In other words, to be very good at chess you have to play a lot, and learn a lot of increasingly complex patterns. To be very good at math you have to use it a great deal and be very good at increasingly complex patterns. To be good a programming, you have to use it a great deal and be very good at increasingly complex patterns.

The barrier for people is usually frustration and exhaustion in that learning to apply those patterns by intuition and permutation is actually beyond some people. You would be horrified below 95 at how hard it is for people to learn the most basic things.

I find most interesting is those children who are mentally retarded by because of their desire for approval, they will work endlessly to learn some simple thing that they can accomplish on their own.

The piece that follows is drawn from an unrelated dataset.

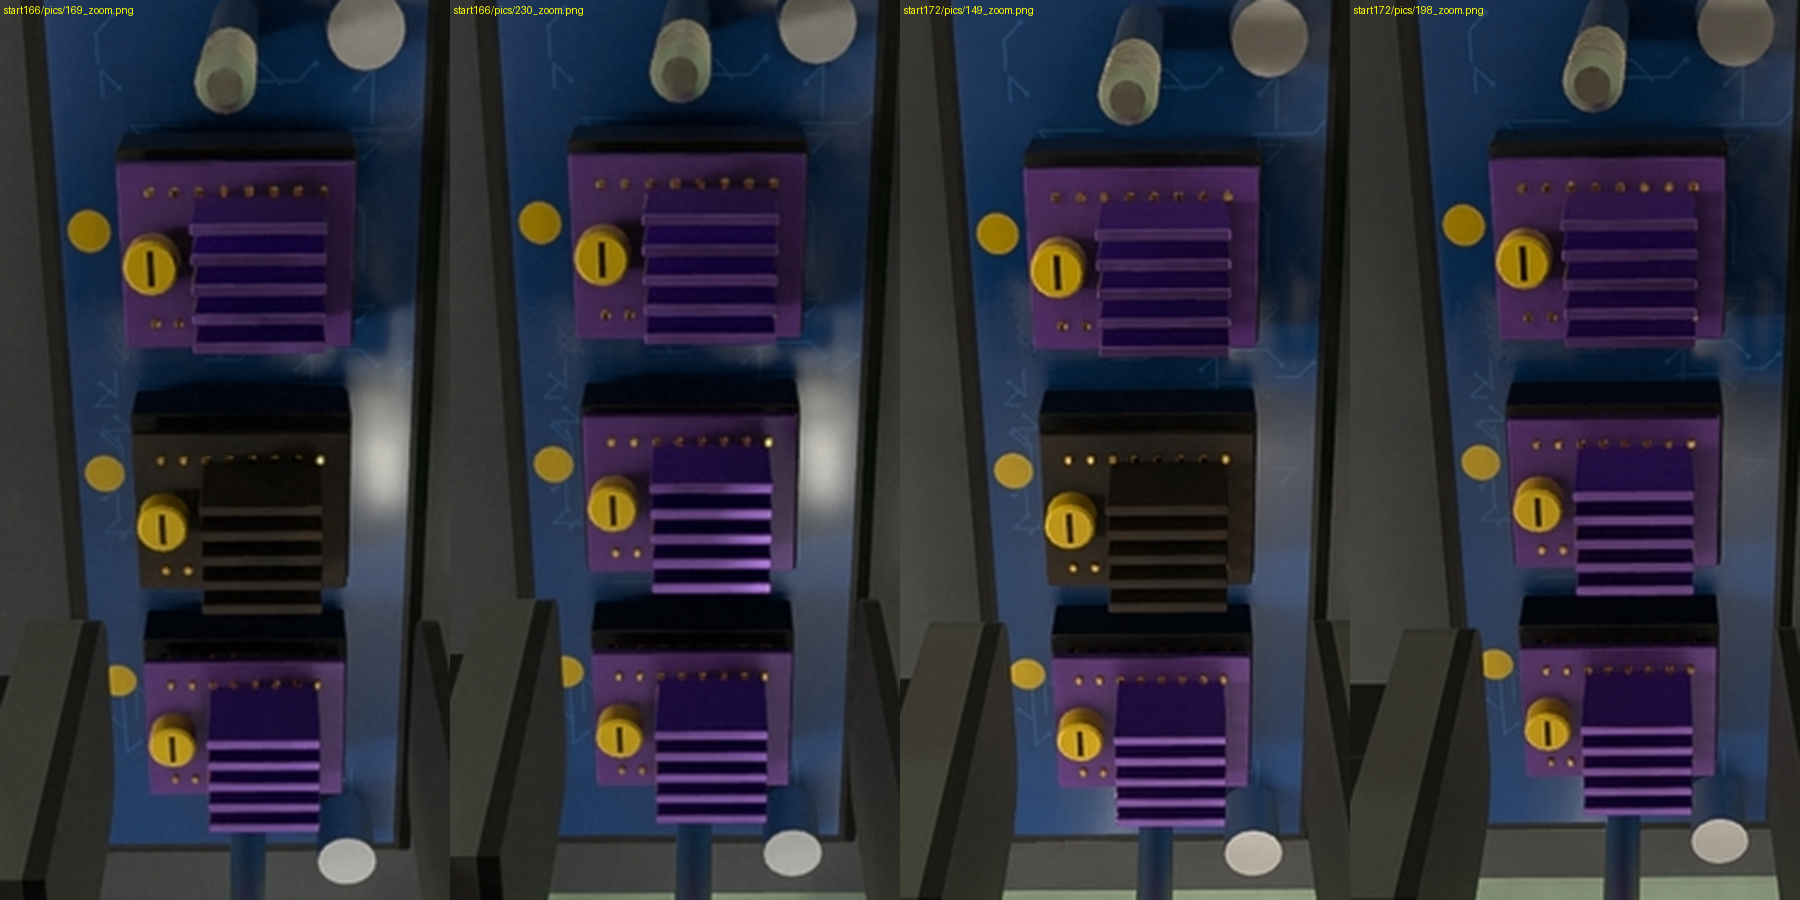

The real problem we faces as a polity is the Dunning Kruger bias, which is that we tend to assume a little knowledge provides more understanding that it does. The example I understand best, is in the field I understand best, which is economics. In economics you can almost guarantee that the majority of economists will be wrong on any particular question of nuance. The reason being there are only four or five people who understand that question, and all of economics is counter-intuitive (which is why it’s so complicated). Yet all economists opine on some specialization that they are entirely ignorant of. This also mirrors the academic anchoring problem. In that, a survey of 1000 people on the street will yield better predictive results (of observable phenomenon) than the specialists will.

My greatest frustration is the “Island 120” group, which is people able to graduate from non-STEM courses but not STEM courses, and virtue signal that they belong to the island 120’s group, but who vastly overestimate their understanding and vastly over express their confidence. The 120’s are the range where you know enough to be dangerous by convincing a large body of people you know enough. (the media).

This behavior is equivalent to a cult where all members are convinced of their wisdom simply because they all believe the same nonsense. In my understanding of western civilization today, those people play a disproportionate role in information sharing – and most of what they think is nonsense.

Reality is always quite simple, it’s just often less pleasant than we imagine it to be.